I was plagued by nightmares of my high school assistant coach, who was arrested for creating child pornography of his female students years prior. School administration did not inform me of his arrest, despite me being the young woman he interacted with the most during his time at the school, so I found out from a news article.

I met with the principal afterwards, and pleaded with him: Why hadn’t anyone told me? Why hadn’t anyone made sure I was okay? Why did I have to seek out a social worker myself? He said that wasn’t school policy. I went on with my day, later emailing my senior portrait to the detective on the case. No one told me the detective was asking students to email their photographs for comparison to the pornography. I found that out from the news, too.

I was, thankfully, not one of the impacted students, yet the memory lingered, which was perhaps the most frustrating part of it all. The times I had been forcibly kissed and groped and followed for blocks by strangers did not haunt me; for me, personal betrayal trumped the degree of violation I had suffered.

Why did you take it all away?

Lost friends and role models and authority figures melded into a cynicism towards loved ones I couldn’t shake; “Fetch the Bolt Cutters” guided me through this alienation.

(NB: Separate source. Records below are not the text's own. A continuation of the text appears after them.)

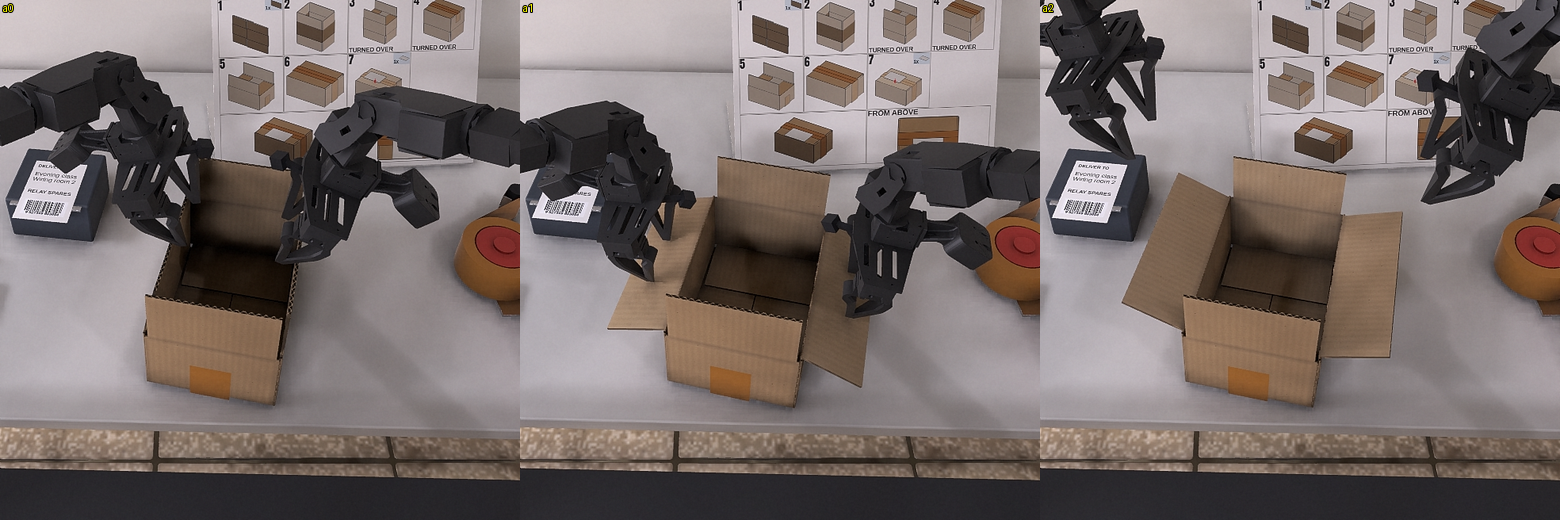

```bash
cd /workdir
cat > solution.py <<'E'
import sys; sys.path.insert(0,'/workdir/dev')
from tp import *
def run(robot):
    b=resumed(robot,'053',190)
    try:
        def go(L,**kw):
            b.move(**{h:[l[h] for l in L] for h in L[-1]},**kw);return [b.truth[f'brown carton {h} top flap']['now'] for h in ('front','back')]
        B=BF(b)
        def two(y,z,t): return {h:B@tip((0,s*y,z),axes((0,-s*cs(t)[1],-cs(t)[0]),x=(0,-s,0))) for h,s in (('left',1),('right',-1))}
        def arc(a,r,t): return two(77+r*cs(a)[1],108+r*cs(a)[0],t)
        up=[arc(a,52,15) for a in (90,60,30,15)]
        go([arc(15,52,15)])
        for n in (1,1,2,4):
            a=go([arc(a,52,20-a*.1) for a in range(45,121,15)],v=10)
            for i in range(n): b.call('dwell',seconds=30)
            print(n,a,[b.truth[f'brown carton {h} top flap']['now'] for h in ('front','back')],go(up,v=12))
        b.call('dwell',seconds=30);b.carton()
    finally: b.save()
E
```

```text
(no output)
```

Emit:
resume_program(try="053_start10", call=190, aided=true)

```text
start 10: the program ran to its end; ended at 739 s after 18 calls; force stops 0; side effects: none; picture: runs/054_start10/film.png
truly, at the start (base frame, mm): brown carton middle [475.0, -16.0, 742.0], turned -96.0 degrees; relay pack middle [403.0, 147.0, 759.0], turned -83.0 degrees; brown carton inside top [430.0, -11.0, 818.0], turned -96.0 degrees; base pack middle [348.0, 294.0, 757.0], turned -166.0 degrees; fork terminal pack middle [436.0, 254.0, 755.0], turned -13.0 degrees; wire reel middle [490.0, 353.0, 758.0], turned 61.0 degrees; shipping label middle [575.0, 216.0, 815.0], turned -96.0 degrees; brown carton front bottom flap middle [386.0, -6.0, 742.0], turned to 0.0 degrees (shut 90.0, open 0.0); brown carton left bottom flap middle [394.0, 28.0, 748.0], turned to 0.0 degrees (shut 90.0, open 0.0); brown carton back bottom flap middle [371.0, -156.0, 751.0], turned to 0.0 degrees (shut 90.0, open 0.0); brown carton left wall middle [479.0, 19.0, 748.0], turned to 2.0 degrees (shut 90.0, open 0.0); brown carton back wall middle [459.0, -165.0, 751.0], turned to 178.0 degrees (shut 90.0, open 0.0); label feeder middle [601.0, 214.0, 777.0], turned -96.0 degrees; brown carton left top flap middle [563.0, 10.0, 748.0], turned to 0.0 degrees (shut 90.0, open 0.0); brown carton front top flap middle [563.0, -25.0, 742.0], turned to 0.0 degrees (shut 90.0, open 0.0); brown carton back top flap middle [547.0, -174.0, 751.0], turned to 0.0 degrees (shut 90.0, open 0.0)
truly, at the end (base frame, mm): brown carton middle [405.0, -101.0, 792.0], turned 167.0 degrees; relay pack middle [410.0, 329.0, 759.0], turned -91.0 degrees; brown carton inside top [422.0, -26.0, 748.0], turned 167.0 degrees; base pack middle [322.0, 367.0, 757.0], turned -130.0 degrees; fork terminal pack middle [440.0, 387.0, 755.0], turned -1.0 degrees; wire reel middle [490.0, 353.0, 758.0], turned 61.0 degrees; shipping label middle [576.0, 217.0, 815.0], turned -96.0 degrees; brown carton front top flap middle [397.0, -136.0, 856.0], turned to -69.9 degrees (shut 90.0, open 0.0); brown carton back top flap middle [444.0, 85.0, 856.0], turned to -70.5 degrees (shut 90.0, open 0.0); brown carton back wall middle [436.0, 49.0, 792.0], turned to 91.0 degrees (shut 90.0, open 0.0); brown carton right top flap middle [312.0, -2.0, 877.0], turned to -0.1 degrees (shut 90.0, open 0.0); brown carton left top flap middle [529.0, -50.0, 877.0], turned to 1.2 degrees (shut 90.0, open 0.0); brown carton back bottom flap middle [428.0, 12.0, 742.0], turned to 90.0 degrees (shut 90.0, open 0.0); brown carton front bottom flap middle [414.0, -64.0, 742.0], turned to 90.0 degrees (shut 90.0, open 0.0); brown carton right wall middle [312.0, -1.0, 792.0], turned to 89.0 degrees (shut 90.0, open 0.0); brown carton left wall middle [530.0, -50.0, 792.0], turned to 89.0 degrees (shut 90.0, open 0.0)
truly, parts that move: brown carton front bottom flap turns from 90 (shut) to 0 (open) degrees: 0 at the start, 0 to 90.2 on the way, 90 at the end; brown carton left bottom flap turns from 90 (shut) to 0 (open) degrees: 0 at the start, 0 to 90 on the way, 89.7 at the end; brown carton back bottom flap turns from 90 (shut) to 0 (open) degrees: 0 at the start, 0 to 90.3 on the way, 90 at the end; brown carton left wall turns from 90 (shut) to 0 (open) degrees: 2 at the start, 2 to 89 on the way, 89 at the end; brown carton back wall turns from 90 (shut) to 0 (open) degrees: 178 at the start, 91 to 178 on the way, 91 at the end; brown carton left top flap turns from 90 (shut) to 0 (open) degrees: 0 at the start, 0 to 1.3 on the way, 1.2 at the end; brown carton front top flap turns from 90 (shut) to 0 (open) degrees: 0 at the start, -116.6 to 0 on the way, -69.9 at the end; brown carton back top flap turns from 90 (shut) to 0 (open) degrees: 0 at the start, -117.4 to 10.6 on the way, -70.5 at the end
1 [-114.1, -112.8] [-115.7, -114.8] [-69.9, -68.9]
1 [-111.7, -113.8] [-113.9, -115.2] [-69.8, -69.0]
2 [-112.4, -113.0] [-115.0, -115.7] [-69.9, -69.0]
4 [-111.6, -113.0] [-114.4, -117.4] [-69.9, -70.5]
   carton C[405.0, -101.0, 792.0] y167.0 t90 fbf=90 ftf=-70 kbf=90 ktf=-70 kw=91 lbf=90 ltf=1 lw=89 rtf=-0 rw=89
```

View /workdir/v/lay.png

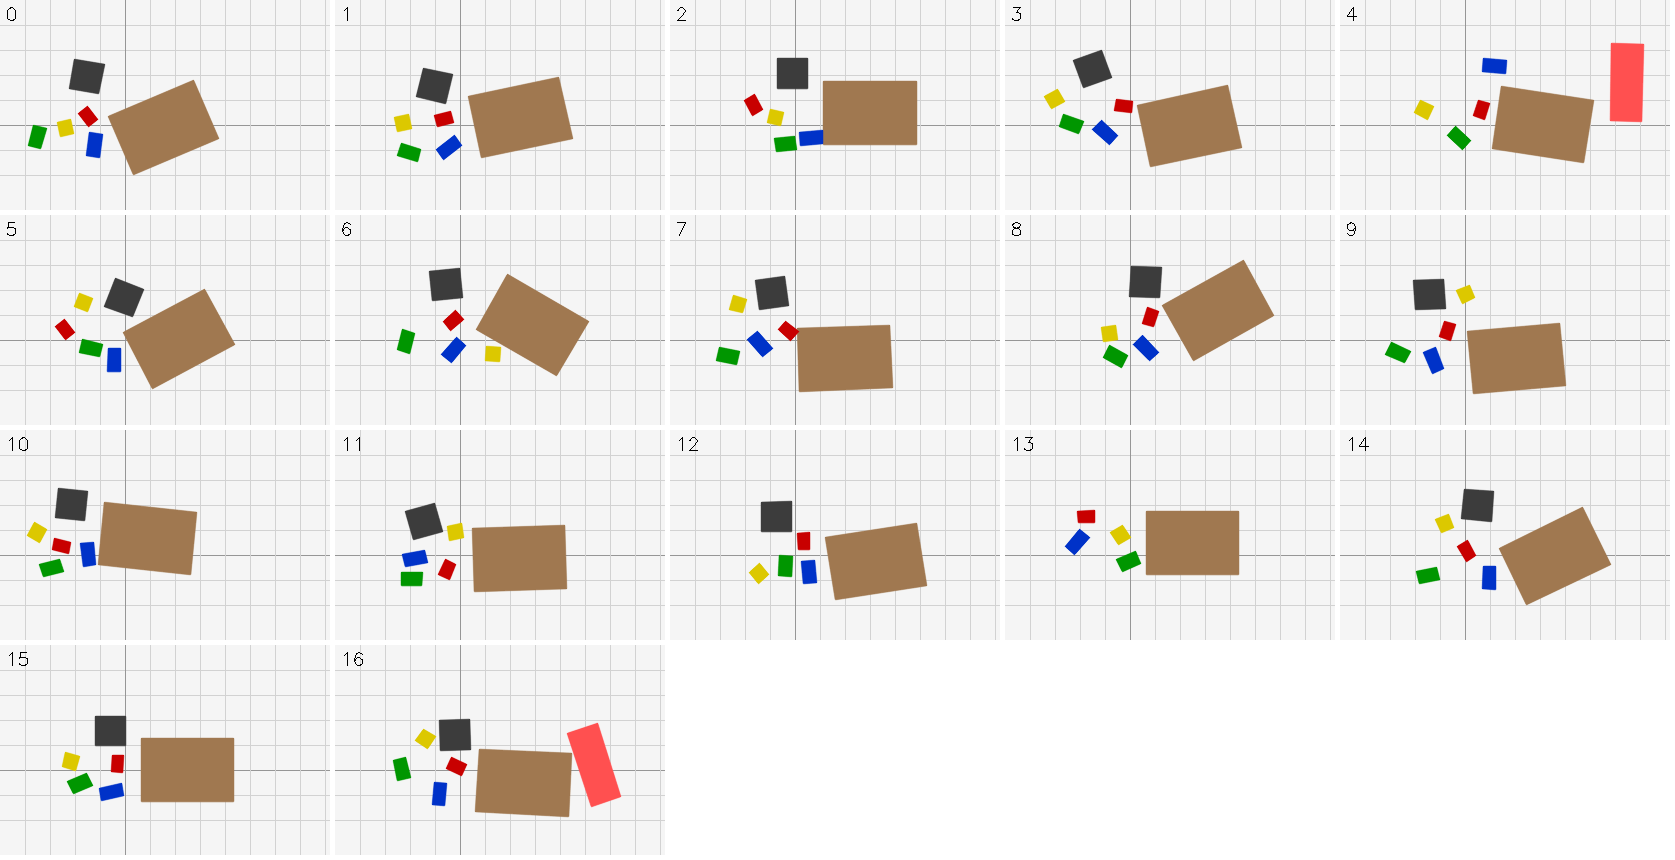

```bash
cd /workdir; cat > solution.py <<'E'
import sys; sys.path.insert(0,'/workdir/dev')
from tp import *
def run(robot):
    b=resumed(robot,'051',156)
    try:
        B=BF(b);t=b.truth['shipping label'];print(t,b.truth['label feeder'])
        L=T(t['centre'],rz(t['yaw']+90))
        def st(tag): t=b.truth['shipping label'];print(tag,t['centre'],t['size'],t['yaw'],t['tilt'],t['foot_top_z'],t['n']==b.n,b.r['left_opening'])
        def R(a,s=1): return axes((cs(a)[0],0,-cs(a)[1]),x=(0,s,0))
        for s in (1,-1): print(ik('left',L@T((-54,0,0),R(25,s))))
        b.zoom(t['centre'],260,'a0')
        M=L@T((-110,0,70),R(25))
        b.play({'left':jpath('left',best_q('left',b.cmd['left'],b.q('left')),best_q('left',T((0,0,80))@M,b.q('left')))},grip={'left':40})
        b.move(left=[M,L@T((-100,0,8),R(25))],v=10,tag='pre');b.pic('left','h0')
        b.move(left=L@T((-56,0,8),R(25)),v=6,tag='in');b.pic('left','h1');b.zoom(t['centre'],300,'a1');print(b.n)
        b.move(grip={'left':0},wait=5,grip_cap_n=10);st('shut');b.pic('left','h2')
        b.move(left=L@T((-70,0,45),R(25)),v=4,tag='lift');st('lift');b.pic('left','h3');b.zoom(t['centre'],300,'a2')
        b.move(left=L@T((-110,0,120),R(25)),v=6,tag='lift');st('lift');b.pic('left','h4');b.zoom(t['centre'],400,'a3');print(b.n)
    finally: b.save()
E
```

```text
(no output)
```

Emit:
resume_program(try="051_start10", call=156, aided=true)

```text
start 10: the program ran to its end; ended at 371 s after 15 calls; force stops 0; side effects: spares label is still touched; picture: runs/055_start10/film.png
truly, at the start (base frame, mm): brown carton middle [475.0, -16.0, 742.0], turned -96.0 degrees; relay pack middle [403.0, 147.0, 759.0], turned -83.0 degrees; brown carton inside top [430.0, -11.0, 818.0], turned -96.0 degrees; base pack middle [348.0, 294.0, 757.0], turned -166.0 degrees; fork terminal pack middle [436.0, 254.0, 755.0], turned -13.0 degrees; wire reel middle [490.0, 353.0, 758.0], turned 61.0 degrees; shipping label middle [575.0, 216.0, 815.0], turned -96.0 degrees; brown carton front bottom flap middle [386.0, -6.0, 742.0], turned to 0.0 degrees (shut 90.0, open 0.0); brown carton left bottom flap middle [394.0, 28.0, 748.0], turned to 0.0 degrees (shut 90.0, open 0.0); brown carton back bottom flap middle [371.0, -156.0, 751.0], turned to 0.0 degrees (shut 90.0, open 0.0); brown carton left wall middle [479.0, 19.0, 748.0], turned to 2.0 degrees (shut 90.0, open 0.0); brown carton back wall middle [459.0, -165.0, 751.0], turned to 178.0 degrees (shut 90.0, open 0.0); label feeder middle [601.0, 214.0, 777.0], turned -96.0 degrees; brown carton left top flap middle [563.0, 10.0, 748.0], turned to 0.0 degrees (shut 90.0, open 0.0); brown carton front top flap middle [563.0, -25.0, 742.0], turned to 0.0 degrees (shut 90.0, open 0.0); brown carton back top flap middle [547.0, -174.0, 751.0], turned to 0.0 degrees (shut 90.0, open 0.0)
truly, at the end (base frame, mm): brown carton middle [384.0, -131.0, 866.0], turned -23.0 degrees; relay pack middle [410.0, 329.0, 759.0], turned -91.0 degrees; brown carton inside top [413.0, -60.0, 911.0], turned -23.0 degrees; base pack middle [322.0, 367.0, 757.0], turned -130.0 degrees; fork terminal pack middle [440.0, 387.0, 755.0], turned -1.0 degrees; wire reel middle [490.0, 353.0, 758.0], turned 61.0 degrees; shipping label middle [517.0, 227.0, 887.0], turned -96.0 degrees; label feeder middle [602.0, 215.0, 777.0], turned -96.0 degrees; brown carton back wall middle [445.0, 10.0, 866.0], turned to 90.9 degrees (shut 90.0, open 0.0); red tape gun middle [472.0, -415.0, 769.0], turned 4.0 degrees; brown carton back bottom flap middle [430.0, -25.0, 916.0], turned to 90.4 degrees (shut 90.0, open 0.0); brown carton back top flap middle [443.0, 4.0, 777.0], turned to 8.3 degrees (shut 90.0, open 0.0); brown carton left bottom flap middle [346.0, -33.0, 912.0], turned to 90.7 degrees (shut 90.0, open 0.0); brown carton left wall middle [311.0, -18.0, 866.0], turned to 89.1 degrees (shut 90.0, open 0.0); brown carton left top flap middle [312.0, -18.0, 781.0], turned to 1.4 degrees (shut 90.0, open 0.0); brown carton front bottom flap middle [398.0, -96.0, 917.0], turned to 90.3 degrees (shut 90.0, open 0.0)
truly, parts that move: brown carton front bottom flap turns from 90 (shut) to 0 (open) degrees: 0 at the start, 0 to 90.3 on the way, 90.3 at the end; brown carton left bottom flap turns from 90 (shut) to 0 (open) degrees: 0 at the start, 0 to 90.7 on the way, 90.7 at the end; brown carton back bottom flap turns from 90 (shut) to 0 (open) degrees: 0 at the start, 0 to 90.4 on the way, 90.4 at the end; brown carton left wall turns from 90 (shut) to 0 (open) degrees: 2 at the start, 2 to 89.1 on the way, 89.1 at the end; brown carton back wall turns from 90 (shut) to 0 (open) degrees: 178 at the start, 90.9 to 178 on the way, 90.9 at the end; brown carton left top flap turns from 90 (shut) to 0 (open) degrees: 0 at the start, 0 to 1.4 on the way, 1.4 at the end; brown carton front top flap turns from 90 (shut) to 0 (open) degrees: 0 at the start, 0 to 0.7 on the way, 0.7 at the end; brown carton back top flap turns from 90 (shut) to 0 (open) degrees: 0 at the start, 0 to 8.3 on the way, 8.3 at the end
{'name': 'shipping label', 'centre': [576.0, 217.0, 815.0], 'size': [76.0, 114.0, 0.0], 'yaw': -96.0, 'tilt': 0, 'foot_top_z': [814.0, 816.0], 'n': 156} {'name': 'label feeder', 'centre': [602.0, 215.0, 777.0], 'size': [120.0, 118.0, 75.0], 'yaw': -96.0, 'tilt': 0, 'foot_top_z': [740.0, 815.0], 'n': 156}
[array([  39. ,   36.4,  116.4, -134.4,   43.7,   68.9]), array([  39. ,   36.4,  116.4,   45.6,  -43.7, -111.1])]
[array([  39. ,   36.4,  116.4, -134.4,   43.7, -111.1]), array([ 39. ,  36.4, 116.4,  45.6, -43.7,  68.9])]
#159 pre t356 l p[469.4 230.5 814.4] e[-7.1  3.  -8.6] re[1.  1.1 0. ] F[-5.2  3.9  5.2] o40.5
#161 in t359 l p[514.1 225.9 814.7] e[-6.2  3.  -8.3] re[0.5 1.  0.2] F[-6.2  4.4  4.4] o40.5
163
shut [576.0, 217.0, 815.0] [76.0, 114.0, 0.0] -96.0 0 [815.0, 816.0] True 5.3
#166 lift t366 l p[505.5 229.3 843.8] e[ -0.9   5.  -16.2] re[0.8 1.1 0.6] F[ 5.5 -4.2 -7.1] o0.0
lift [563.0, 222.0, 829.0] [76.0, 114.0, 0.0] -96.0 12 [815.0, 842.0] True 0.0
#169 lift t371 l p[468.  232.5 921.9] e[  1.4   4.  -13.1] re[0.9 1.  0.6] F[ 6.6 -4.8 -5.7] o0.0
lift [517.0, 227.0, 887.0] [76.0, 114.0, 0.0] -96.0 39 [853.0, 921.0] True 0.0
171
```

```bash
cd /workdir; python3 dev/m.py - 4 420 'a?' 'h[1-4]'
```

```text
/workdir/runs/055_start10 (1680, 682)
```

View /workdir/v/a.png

This past year, I spent many walks through my neighborhood immersed in Apple’s music because it captured so much of what I was feeling. The anger in the title track: “I was just so furious, but I couldn’t show you.” The warning against too much anger in “Relay”: “But I know that if I hate you for hating me I will have entered the endless rage.” The loneliness in “Newspaper”: “I’m alone on the summit, trying not to let my light go out.”

Over the last few months, the nightmares have become less frequent, but the loneliness remains. Like everyone else, I’m waiting for the end of a historical era of isolation. More than anything, I want a future free of the disillusionment of my teenage years, free of disappointment in the people I love. Some pain I can’t bring myself to revisit hangs between the lines of this essay. Why did you take it all away? For now, I get the perfect album as solace. I wonder, in all this projecting of my own experiences onto the music of Fiona Apple, whether I’ve flattened her into a two-dimensional mirror, capturing only one side of a complex person just like the rest of the world. I hope she doesn’t mind the reflection she’s lent me over the years. In “On I Go,” the final track on Fetch the Bolt Cutters, Apple sings, “In the long run, if I get there in time, it’ll be alright.” On I go, indeed.